Applying this standard, Pallmeyer reviewed the evidence offered against Ryan during his five-month trial, most of which involved Ryan helping two of his key political backers obtain lucrative state contracts and leases. Based on this evidence, she concluded that the former governor had indeed received a “stream of benefits” from those backers in “implicit exchange” for official acts. Thus, Ryan’s fraud conviction remains viable after Skilling and he must serve out the remaining three years of his six-and-a-half year sentence despite the compelling argument that his ailing wife needs him during her final days.
Ironically, the same Supreme Court that in Skilling green-lighted what now amounts to political prosecutions for honest services fraud, also ruled, in Citizens United v. FEC, that corporations have the right to spend unlimited amounts of money in elections, effectively allowing them to buy their outcome. The consequence of this incoherent state of federal law is that corporate money will continue to flow into the political system without restriction, while the executive branch (through its United States attorneys) will have the exclusive power to decide when this influx of money is criminal and when it is simply the business of politics.

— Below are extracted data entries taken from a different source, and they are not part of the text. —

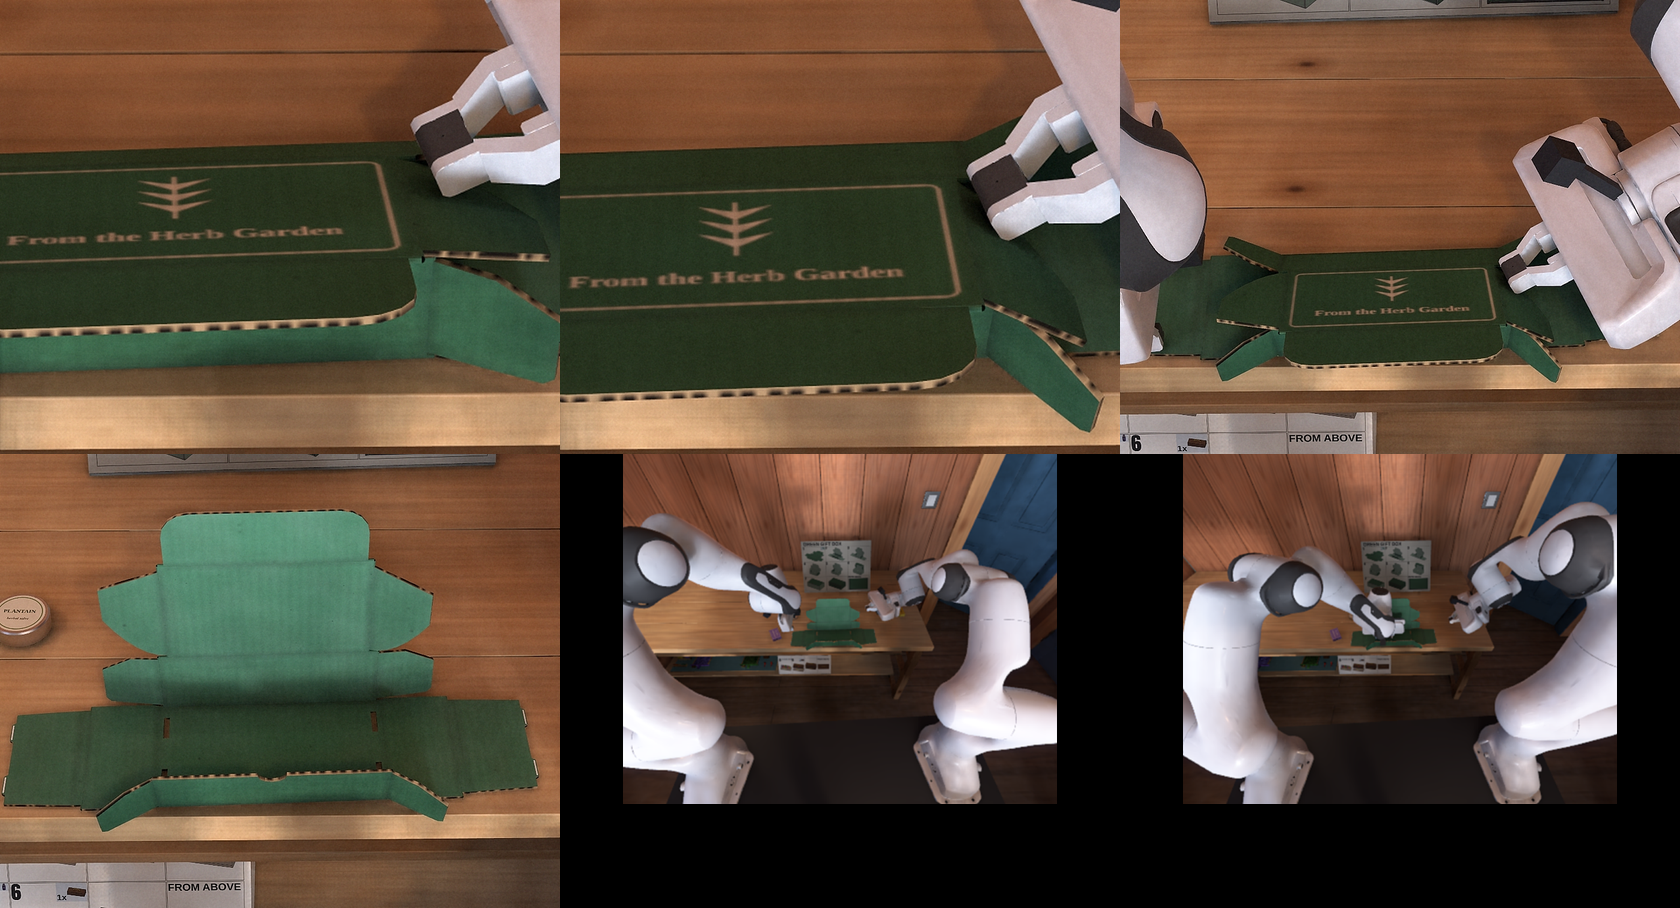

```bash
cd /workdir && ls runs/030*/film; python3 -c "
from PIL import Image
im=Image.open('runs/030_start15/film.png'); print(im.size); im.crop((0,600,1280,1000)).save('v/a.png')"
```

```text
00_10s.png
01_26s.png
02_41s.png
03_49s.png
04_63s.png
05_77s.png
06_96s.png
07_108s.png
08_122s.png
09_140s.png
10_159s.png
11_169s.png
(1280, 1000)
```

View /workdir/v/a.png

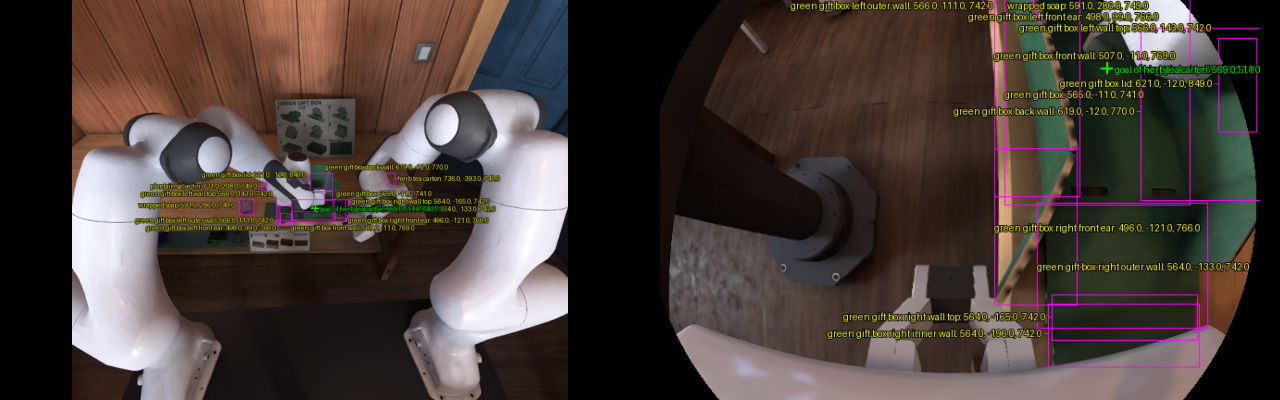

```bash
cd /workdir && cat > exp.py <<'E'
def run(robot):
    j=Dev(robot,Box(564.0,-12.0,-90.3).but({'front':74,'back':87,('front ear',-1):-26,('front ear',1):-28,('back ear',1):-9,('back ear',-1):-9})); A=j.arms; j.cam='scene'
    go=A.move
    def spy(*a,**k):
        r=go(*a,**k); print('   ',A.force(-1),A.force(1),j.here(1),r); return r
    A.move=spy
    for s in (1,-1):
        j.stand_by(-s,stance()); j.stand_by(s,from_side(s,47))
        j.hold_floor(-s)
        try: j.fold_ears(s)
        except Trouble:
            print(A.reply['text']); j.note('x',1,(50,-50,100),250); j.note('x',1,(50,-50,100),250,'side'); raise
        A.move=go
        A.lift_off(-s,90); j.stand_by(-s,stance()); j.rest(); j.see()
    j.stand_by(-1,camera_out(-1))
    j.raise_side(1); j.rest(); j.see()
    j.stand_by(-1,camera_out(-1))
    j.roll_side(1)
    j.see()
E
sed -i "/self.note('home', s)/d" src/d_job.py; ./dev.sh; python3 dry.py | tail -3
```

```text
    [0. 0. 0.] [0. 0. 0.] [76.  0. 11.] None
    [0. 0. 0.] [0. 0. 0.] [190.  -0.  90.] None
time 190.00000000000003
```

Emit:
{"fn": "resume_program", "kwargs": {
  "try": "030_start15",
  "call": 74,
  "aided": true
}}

Corporate lobbyists will continue to write the laws regulating their industries. Wall Street firms will continue to receive billions in taxpayer-funded bailouts. But unless a U.S. Attorney’s Office decides to launch an investigation, we the people must accept that there has been no “implicit exchange” of industry money for any official act.
The Ryan family is correct – there is something rotten in the federal justice system. But its anger at the judge who refused to overturn the governor’s conviction is misplaced; deeper reforms are badly needed.
In the meantime, President Barack Obama has the power to exercise compassion and commute the sentences of nonviolent federal prisoners who, like Ryan, were singled out for prosecution by an arbitrary justice system and are needed at home to care for their families.